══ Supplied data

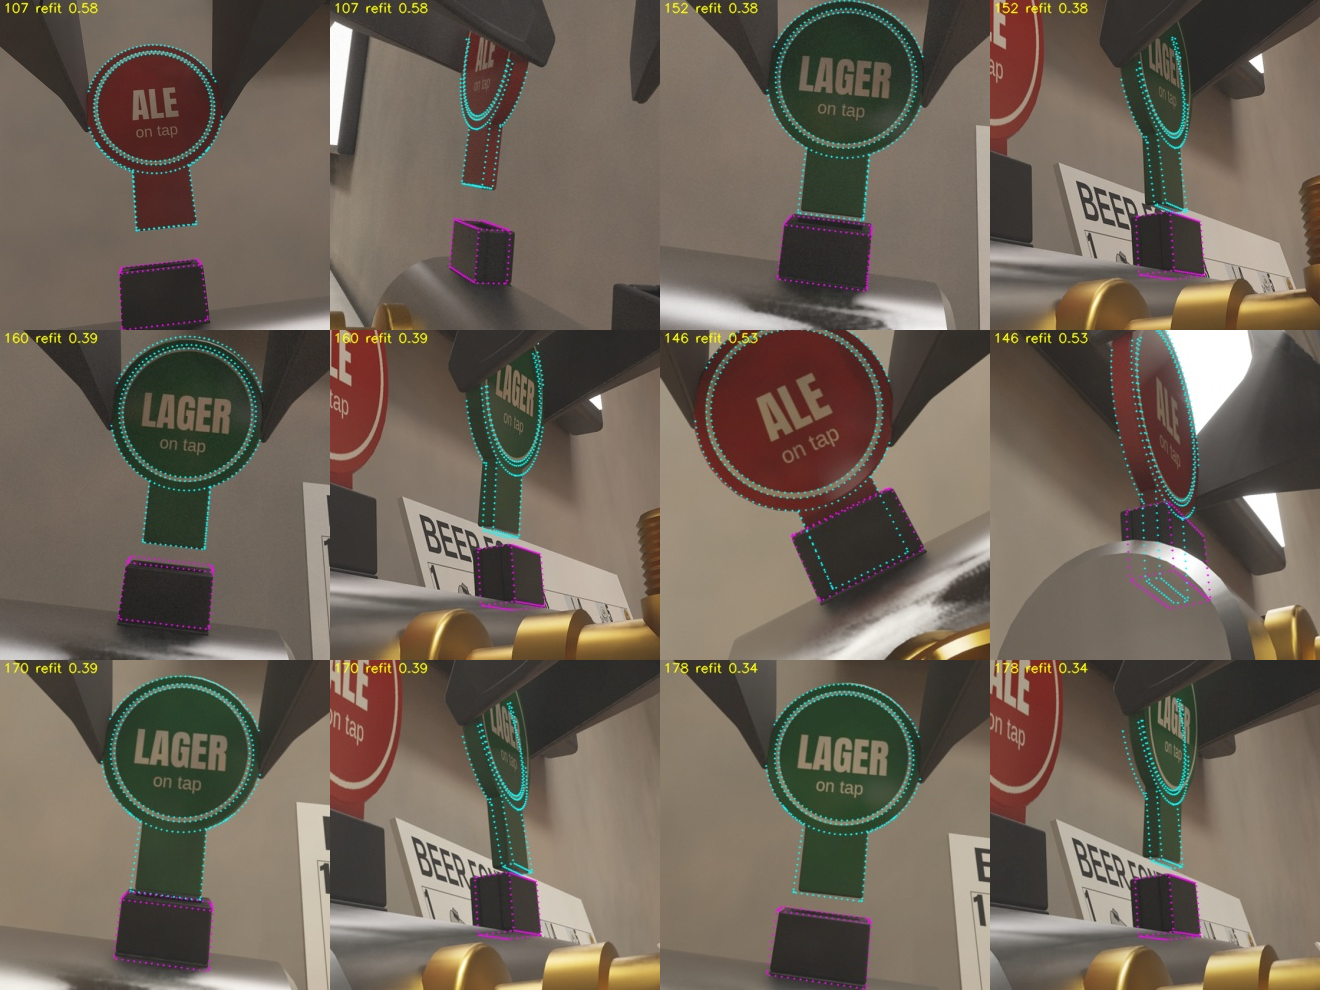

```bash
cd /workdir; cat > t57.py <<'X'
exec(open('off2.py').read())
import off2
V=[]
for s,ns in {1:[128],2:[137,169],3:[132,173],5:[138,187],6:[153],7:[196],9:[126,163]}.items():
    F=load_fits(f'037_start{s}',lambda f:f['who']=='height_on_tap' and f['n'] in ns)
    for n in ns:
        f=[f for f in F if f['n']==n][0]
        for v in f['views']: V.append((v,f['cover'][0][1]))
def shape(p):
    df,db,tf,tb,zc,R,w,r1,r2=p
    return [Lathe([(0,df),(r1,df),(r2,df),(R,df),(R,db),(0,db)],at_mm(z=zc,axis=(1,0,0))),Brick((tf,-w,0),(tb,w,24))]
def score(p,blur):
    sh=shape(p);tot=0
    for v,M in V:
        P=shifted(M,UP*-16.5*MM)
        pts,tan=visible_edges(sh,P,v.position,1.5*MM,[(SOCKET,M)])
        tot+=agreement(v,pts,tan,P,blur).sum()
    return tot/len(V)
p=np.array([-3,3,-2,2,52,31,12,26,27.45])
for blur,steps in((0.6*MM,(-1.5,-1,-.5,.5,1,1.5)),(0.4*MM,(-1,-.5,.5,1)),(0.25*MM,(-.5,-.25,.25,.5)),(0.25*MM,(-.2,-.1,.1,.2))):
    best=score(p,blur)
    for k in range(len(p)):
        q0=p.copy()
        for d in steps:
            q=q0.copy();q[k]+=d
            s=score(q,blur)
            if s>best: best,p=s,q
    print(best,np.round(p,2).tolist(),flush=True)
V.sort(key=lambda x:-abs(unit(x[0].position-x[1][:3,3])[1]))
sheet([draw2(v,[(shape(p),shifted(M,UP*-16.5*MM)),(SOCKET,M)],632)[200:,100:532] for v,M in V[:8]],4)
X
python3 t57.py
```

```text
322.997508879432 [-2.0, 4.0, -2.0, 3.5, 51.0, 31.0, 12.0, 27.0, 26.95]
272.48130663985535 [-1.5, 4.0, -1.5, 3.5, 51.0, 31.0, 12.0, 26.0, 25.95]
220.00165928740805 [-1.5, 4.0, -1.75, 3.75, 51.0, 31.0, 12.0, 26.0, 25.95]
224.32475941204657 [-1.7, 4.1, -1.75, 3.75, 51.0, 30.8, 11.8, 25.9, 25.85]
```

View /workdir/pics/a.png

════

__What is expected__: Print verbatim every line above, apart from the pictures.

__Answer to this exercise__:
```bash
cd /workdir; cat > t57.py <<'X'
exec(open('off2.py').read())
import off2
V=[]
for s,ns in {1:[128],2:[137,169],3:[132,173],5:[138,187],6:[153],7:[196],9:[126,163]}.items():
    F=load_fits(f'037_start{s}',lambda f:f['who']=='height_on_tap' and f['n'] in ns)
    for n in ns:
        f=[f for f in F if f['n']==n][0]
        for v in f['views']: V.append((v,f['cover'][0][1]))
def shape(p):
    df,db,tf,tb,zc,R,w,r1,r2=p
    return [Lathe([(0,df),(r1,df),(r2,df),(R,df),(R,db),(0,db)],at_mm(z=zc,axis=(1,0,0))),Brick((tf,-w,0),(tb,w,24))]
def score(p,blur):
    sh=shape(p);tot=0
    for v,M in V:
        P=shifted(M,UP*-16.5*MM)
        pts,tan=visible_edges(sh,P,v.position,1.5*MM,[(SOCKET,M)])
        tot+=agreement(v,pts,tan,P,blur).sum()
    return tot/len(V)
p=np.array([-3,3,-2,2,52,31,12,26,27.45])
for blur,steps in((0.6*MM,(-1.5,-1,-.5,.5,1,1.5)),(0.4*MM,(-1,-.5,.5,1)),(0.25*MM,(-.5,-.25,.25,.5)),(0.25*MM,(-.2,-.1,.1,.2))):
    best=score(p,blur)
    for k in range(len(p)):
        q0=p.copy()
        for d in steps:
            q=q0.copy();q[k]+=d
            s=score(q,blur)
            if s>best: best,p=s,q
    print(best,np.round(p,2).tolist(),flush=True)
V.sort(key=lambda x:-abs(unit(x[0].position-x[1][:3,3])[1]))
sheet([draw2(v,[(shape(p),shifted(M,UP*-16.5*MM)),(SOCKET,M)],632)[200:,100:532] for v,M in V[:8]],4)
X
python3 t57.py
```

```text
322.997508879432 [-2.0, 4.0, -2.0, 3.5, 51.0, 31.0, 12.0, 27.0, 26.95]
272.48130663985535 [-1.5, 4.0, -1.5, 3.5, 51.0, 31.0, 12.0, 26.0, 25.95]
220.00165928740805 [-1.5, 4.0, -1.75, 3.75, 51.0, 31.0, 12.0, 26.0, 25.95]
224.32475941204657 [-1.7, 4.1, -1.75, 3.75, 51.0, 30.8, 11.8, 25.9, 25.85]
```

View /workdir/pics/a.png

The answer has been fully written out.